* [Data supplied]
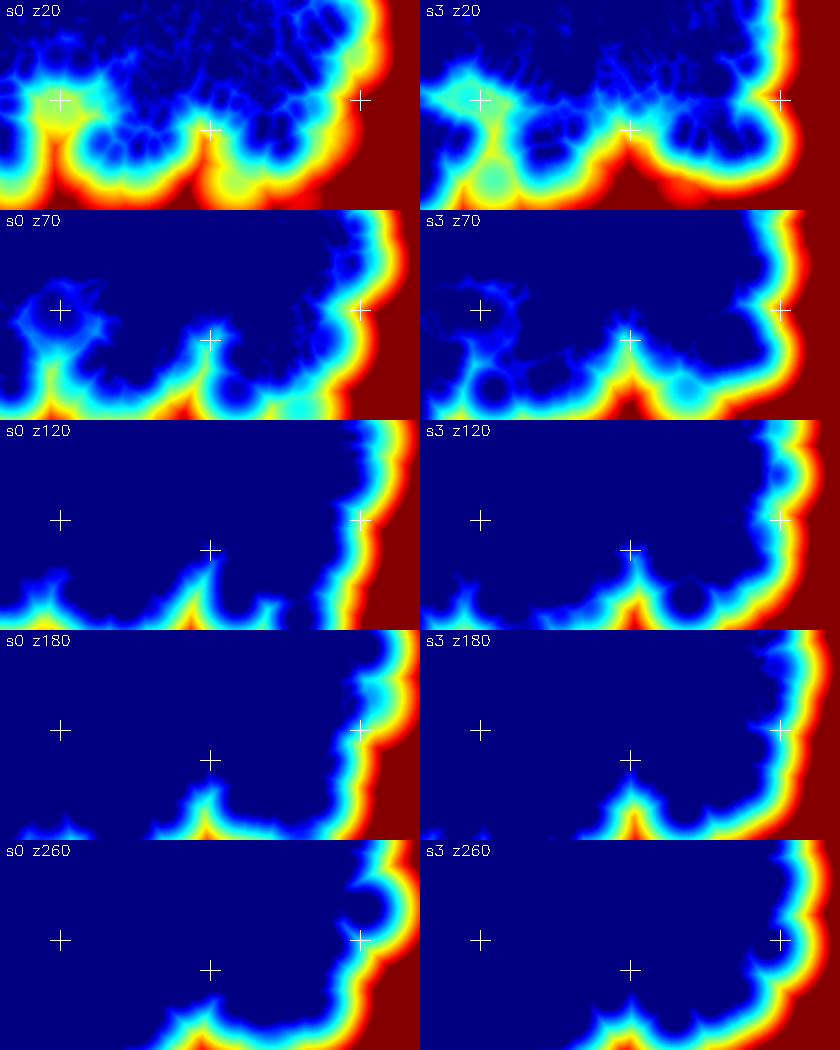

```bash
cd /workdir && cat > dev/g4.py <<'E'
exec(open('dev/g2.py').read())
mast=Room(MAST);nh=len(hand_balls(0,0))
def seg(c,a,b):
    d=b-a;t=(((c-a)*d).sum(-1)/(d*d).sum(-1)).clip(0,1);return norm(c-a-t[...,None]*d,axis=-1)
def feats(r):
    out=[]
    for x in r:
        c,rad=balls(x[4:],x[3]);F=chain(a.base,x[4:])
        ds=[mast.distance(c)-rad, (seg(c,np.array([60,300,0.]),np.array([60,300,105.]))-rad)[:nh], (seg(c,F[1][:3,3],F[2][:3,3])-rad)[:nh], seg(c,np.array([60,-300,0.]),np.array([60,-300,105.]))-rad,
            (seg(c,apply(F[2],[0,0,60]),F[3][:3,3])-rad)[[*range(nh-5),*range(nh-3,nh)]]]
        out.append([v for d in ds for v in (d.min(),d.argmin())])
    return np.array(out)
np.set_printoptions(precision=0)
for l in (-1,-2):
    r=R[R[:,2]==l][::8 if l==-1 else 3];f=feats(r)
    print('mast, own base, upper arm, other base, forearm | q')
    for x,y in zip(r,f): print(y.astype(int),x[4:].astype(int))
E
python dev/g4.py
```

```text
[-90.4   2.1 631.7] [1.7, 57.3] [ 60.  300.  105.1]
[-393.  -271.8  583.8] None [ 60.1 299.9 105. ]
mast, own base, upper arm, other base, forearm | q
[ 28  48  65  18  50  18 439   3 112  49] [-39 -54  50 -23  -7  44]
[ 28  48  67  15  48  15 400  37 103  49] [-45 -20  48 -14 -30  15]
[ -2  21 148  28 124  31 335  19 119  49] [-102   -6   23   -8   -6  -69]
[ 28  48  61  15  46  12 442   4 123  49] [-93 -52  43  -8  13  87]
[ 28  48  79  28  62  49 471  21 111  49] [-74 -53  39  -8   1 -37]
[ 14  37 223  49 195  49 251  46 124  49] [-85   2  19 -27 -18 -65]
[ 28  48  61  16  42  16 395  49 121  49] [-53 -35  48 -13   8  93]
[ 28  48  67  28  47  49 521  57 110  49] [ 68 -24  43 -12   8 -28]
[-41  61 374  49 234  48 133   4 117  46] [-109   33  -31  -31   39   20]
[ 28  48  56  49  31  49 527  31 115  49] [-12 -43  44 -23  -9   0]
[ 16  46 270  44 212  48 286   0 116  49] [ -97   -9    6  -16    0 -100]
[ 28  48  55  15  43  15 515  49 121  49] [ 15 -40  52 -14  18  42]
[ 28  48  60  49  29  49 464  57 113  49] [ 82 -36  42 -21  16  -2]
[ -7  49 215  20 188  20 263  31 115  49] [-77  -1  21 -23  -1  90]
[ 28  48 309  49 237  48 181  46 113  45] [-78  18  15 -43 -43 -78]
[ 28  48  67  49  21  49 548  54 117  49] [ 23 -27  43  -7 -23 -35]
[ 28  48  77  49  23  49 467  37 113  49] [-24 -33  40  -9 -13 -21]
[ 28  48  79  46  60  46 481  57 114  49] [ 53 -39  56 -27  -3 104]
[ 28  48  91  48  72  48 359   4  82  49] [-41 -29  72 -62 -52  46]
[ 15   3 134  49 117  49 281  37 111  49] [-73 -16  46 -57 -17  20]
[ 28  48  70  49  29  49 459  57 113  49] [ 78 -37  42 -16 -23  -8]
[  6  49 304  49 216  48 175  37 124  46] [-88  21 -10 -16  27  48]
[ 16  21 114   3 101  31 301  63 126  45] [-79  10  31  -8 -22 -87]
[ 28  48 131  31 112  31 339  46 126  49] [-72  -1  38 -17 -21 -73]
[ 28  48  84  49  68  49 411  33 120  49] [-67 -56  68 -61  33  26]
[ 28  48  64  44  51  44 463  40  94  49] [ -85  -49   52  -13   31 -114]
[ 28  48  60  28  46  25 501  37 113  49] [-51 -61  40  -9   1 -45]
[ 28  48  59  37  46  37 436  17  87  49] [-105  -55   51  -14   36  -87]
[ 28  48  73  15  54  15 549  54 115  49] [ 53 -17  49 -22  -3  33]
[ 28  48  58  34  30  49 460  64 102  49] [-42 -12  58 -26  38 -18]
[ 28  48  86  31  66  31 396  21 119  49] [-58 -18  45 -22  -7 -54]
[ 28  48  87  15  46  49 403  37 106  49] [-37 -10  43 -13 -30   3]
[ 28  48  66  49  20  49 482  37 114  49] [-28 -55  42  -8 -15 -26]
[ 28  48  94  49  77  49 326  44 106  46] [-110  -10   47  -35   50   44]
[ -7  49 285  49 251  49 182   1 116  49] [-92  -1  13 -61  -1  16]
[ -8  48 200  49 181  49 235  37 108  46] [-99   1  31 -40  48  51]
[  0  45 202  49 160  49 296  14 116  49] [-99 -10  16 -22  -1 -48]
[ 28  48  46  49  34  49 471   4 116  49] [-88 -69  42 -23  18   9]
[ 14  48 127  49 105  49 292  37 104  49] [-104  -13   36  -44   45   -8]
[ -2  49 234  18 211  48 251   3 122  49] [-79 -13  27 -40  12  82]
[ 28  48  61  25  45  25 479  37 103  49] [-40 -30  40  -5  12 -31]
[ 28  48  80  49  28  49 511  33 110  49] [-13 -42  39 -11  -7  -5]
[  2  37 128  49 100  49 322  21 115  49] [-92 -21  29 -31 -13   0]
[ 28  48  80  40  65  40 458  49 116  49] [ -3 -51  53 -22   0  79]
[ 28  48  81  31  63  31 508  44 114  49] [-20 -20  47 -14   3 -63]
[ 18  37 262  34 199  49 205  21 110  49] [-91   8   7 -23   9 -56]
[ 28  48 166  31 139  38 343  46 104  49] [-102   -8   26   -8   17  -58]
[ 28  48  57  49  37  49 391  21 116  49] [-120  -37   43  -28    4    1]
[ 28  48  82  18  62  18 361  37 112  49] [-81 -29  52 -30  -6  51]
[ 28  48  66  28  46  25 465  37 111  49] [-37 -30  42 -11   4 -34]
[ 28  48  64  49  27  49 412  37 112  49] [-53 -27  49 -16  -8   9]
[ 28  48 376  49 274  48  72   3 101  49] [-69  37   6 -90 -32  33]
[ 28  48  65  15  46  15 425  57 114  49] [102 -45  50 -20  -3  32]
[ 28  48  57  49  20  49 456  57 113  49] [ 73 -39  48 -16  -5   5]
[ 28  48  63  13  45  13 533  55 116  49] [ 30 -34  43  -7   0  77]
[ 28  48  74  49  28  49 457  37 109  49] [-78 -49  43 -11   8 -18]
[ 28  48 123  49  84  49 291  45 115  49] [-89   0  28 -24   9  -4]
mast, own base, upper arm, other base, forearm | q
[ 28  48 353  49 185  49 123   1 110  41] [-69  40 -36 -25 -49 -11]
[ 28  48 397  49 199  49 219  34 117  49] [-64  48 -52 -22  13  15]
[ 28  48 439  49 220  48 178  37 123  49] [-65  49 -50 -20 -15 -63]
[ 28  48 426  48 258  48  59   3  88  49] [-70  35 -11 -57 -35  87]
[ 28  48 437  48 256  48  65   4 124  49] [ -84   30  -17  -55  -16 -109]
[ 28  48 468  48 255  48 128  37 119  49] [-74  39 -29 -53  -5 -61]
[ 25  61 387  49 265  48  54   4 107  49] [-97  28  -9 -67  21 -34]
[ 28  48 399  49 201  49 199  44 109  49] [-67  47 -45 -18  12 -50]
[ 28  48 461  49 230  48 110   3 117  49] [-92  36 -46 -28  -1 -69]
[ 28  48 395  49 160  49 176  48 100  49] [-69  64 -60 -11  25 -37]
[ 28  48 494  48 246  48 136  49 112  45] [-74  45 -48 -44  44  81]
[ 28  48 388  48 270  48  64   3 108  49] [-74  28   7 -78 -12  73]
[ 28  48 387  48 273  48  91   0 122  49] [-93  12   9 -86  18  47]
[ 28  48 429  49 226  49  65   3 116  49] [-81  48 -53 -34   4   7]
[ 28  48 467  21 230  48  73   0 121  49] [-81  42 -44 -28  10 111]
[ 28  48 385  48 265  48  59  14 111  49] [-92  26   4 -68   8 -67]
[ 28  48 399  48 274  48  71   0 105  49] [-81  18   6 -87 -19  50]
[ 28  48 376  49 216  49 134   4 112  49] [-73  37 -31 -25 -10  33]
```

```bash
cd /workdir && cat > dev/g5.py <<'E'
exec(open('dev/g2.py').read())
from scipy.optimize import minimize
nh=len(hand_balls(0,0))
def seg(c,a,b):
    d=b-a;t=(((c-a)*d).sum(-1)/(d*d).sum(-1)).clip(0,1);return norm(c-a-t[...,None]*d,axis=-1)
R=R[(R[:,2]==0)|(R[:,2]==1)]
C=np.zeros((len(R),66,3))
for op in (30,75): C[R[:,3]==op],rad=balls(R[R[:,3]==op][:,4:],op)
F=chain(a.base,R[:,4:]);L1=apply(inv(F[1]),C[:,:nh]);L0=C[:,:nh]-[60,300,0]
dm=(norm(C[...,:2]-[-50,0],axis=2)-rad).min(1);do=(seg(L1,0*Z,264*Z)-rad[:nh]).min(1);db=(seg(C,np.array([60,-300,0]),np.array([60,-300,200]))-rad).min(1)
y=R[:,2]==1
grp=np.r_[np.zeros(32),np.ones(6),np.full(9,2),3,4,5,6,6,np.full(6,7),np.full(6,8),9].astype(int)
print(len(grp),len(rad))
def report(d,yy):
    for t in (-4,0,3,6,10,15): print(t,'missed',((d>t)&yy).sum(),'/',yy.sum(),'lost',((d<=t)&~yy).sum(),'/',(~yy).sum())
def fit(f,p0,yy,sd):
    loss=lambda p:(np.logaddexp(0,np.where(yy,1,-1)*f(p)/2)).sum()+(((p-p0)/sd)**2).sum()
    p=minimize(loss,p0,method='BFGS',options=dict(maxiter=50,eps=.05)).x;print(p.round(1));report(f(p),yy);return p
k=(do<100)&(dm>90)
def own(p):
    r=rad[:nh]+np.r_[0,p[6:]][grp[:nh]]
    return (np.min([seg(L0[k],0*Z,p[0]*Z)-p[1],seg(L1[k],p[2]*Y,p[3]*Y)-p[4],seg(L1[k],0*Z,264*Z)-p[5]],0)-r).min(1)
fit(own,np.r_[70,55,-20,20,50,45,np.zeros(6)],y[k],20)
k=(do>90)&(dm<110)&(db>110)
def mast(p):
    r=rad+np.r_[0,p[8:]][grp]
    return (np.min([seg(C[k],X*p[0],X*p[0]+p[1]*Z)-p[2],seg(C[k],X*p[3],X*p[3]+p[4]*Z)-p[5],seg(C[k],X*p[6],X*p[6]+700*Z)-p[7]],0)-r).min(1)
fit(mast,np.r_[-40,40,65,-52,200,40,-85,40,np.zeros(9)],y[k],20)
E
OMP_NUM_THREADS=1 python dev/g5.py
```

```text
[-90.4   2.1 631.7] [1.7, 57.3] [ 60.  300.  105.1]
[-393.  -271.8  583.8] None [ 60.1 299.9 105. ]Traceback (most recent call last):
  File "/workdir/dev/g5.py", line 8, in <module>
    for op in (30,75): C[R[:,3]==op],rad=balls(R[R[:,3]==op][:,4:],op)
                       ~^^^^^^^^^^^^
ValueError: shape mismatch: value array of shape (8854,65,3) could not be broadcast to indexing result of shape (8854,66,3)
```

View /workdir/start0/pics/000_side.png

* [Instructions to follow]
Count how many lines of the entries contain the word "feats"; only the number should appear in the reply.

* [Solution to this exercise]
2